Астер занят любованием развешенными трупами с цветочками в глазницах и лениво придуманными казнями, которым почти в двух с половиной часах хронометража не уделяется должного объяснения. Изыски, задуманные потешно пугающими, не вызывают никакого внутреннего резонанса, будь то пирожок с чарующими лобковыми волосами, одиноко торчащая из чернозема нога афроамериканца или даже человеческие тела, из которых сделали национальных кукол.
Пережившая трагедию Дени дарит цветы Кристиану, постоянно его прощает и напоминает ему о своем дне рождения. Она выполняет «роль мужчины», потому что настоящая первобытная сила скрыта именно в ней, и девушке, разумеется, суждено стать объектом языческого поклонения. А он ведет себя «по-девчачьи», за что обязан понести расплату. Фильм могла бы внутренне направлять небезынтересная мысль об обществе, претерпевающем гендерные изменения на социально-бытовом уровне, но и та теряется в глубинах астеровской претенциозности.

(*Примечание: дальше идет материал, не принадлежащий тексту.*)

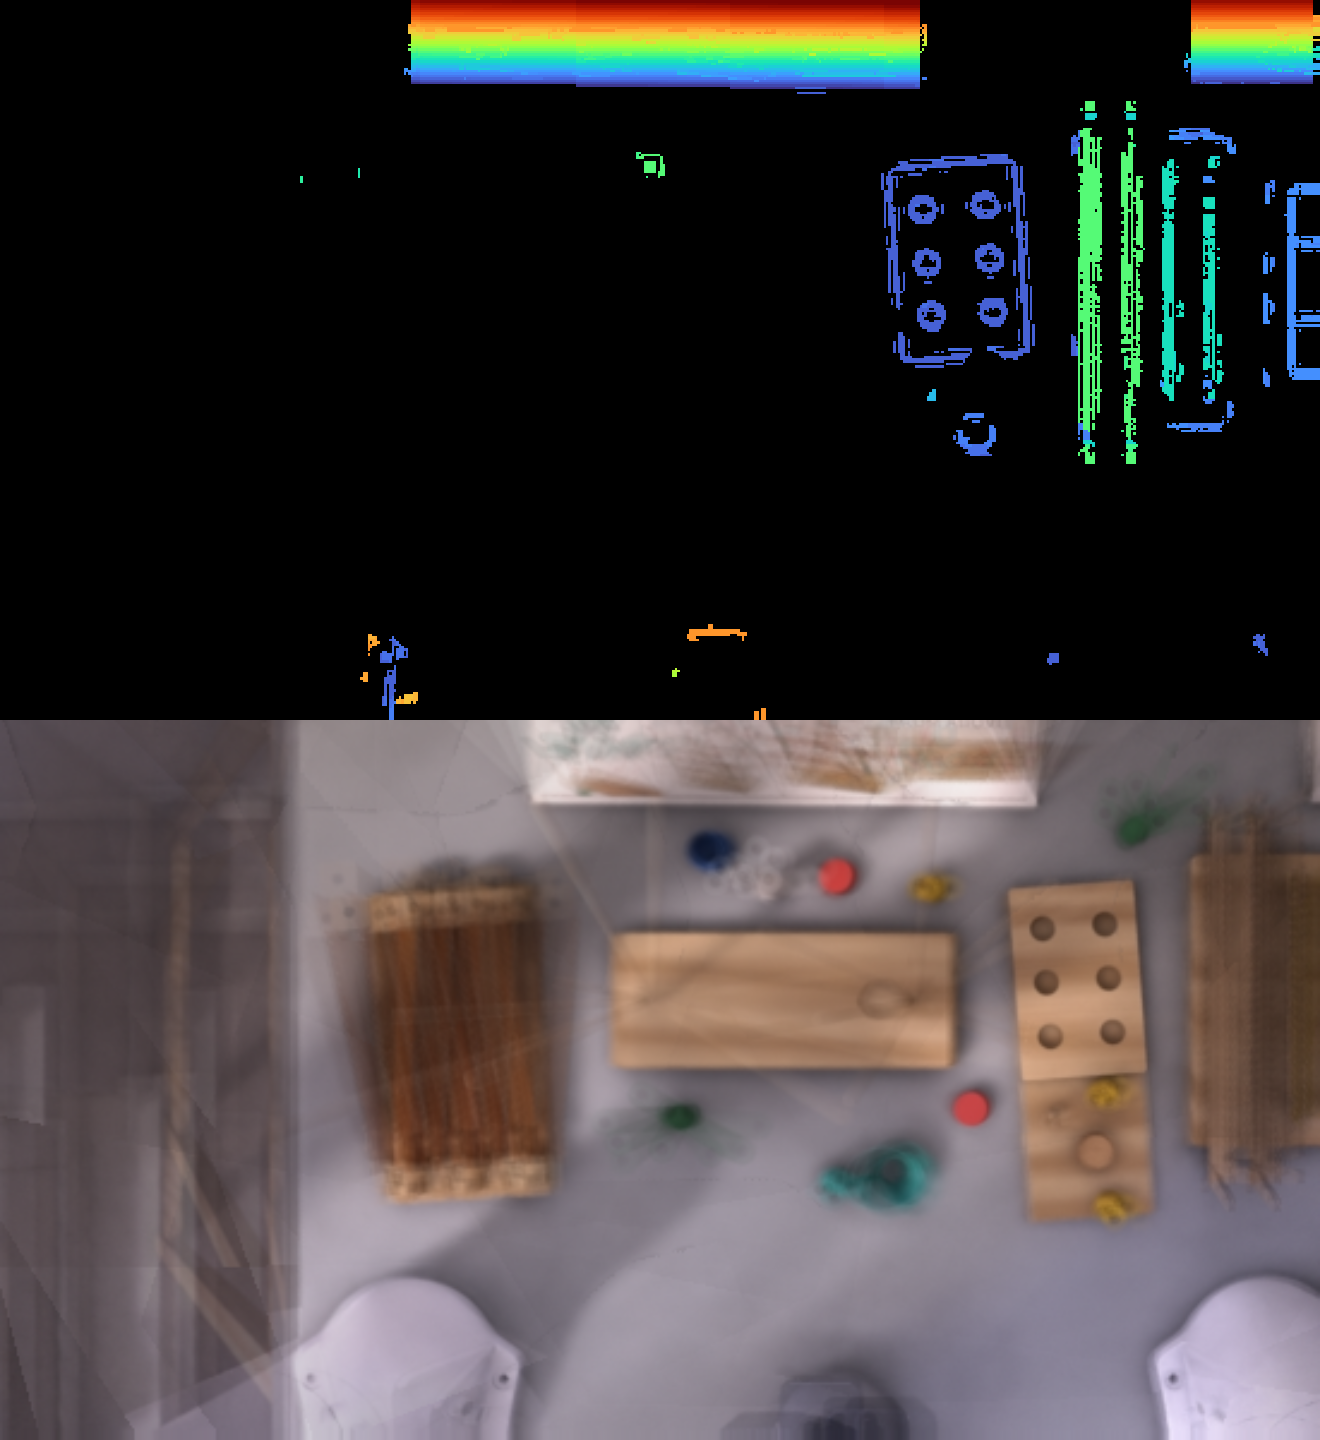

Дени и друзья мучительно долго подходят к осознанию того, что вершится что‑то неладное, выпытывая у жителей деревни, похожих на полоумных сокамерников Бронсона из фильма Николаса Виндинга Рефна, сведения, что могли бы пригодиться в работе. По идее, надо бежать что есть сил из деревни, но Астеру очень нравится бежать навстречу уступкам самому себе. Чтобы действия героев не казались окончательно безумными, режиссер постоянно пичкает молодежь околопсилоцибиновыми зельями. Впрочем, что поражает еще больше, персонажи добровольно их пьют, видимо, веря в то, что так можно лучше понять национальную культуру. Задается психоэмоциональный фон картины, Астер играет с галлюциногенно проплывающими кадрами, как бы сообщая: тут что‑то не то. Не то действительно все. Ряды участников экспедиции начинают редеть, товарищи подозрительно исчезают, а их друзья как ни в чем не бывало продолжают разглядывать замысловатую полевую архитектуру шведского Никола-Ленивца и ходить на групповые обеды, плавно перетекающие в бердяевский оргийный экстаз. Вопросов «почему» и «зачем» Астер будто бы боится — велик риск злобно раскидать свои игрушки и убежать восвояси с криками «мы так не договаривались».
«Солнцестояние» не ведет зрителя ни к какой генеральной мысли. Испокон веков народы Земли поклоняются женщине (Королеве-матери), еще женщины могут быть ведьмами, а мужчины могут им изменять (наверное, поэтому). Где‑то в Швеции все еще убивают людей ради вековой традиции, где‑то в Казахстане все еще играют в варварское подобие крикета, используя вместо биты тушу барана, а в России некоторые любители плещутся на Ивана Купалу в зарослях папоротника. Ари Астер по‑задротски посмеивается в кулачок, наблюдая за тем, как медведь сел в трактор и горит. Просто потому, что сжигать — это красиво. Красивыми могут быть и обрядческие венки, и аляпистые вышиванки, и абстракционистский коврик в IKEA. Я выбираю коврик.